New social measures should be ‘just the start’ – Caritas director
Disappointment at government’s failure to raise minimum wage
The voice of the weakest of society is finally being heard but the social measures announced in Budget 2017 cannot be considered as the be all and end all of the social budget, Caritas director Leonid McKay has told MaltaToday.
“It’s a budget that has addressed families with low-income and which recognises that there are families who are struggling and cannot get out of the poverty trap on their own,” McKay said.
A study conducted by Caritas has provided policymakers with a snapshot of the social situation in Malta: the study found that a couple with two children requires a minimum of €11,466 a year to live a decent life, while a single parent with two children requires €9,197 and an elderly couple on a pension requires €6,527.
Food was the most significant cost – accounting for €6,211 out of the first family’s budget, €4,604 out of the second family’s budget, and €2,945 out of that of the retired couple.
Despite calls by Caritas, Alternattiva Demokratika and the Alliance Against Poverty among others, the government has not increased the minimum wage, with the Prime Minister urging social partners to engage in a discussion.
Along with a number of social measures mainly targeting those at the lowest strata of society, the government intervened to increase the cost of living adjustment – calculated at €1.16 but which the government raised to €1.75.
“The government’s intervention was most welcome: whilst the economy is growing, growth is not reaching every one and it is not trickling down to the lowest bands,” McKay said.
Prompted by MaltaToday, McKay said that, likewise, the government must intervene to raise the minimum wage.
“The government has tried to increase the disposable income without ‘burdening’ the employer. But, given that the economy is doing so well, I ask: if we don’t increase the minimum wage today, when will it ever increase?”

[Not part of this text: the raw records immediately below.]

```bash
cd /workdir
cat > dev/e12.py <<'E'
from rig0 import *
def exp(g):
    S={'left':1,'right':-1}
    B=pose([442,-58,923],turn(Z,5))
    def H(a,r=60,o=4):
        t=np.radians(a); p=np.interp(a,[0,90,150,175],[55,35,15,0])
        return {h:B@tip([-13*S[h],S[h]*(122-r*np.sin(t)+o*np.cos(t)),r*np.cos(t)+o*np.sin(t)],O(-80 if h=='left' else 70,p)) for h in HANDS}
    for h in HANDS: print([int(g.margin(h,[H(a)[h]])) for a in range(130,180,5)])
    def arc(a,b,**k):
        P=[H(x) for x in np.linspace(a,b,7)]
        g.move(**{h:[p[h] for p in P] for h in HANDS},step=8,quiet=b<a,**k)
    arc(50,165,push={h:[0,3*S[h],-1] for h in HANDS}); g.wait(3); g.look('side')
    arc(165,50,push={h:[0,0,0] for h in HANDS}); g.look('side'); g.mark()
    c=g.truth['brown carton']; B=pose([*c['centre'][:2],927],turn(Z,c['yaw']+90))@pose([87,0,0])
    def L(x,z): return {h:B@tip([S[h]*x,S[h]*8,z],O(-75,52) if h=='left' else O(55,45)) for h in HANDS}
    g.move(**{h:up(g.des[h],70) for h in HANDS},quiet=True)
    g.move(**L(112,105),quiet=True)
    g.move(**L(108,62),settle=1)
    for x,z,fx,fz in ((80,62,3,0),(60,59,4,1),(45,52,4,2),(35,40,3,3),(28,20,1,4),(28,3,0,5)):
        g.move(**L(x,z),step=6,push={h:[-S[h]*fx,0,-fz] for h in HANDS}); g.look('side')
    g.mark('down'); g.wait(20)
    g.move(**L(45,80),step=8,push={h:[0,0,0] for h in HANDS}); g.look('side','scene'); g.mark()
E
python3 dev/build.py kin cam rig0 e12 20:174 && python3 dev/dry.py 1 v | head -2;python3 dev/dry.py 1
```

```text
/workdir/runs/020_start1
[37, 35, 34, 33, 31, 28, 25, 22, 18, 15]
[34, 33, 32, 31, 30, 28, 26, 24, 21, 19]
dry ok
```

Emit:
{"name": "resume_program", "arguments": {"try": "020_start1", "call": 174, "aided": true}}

McKay also warned that not increasing the minimum wage would affect an individual’s future pension as the benefits cannot be reflected in pensions.
“We are disappointed especially since the Caritas study, which was given so much attention, made a strong case in favour of a rise in the minimum wage.”
The Caritas director also said that the budget should have addressed the rising prices of healthy food, identified by the study as a family’s most significant cost.
On the other hand, Caritas welcomed other increases to social benefits and anomalies that have been addressed – such as that the allowance for people who take care of an elderly relative has now been extended to married persons as well.
McKay pointed out that the government should also have placed people suffering from illnesses such as Parkinson’s, Alzheimer’s and Aids, on the agenda.
Questioned about rent regulation, McKay admitted that this would remain the biggest problem. Subsidies announced by the government – doubling the subsidies – was welcomed as positive by McKay but doubts were raised on its efficacy.
He welcomed the pilot project for private landlords who enter into a 7-year rent contracts with 100 low-income families. At “socially just” rents, landlords will be taxed at 5% as opposed to 15%.
Asked whether the government should intervene in the rent market, McKay said studies were required to find the best measure.
“We believe that the state should intervene where the market fails… and the market is not sacred.”
Reiterating that the measures announced were just the first step in giving the most vulnerable a stronger voice, McKay said the success of the budget can only be calculated once the market adjusts to the measures: “A further increase in food prices and rents will render those measures irrelevant.”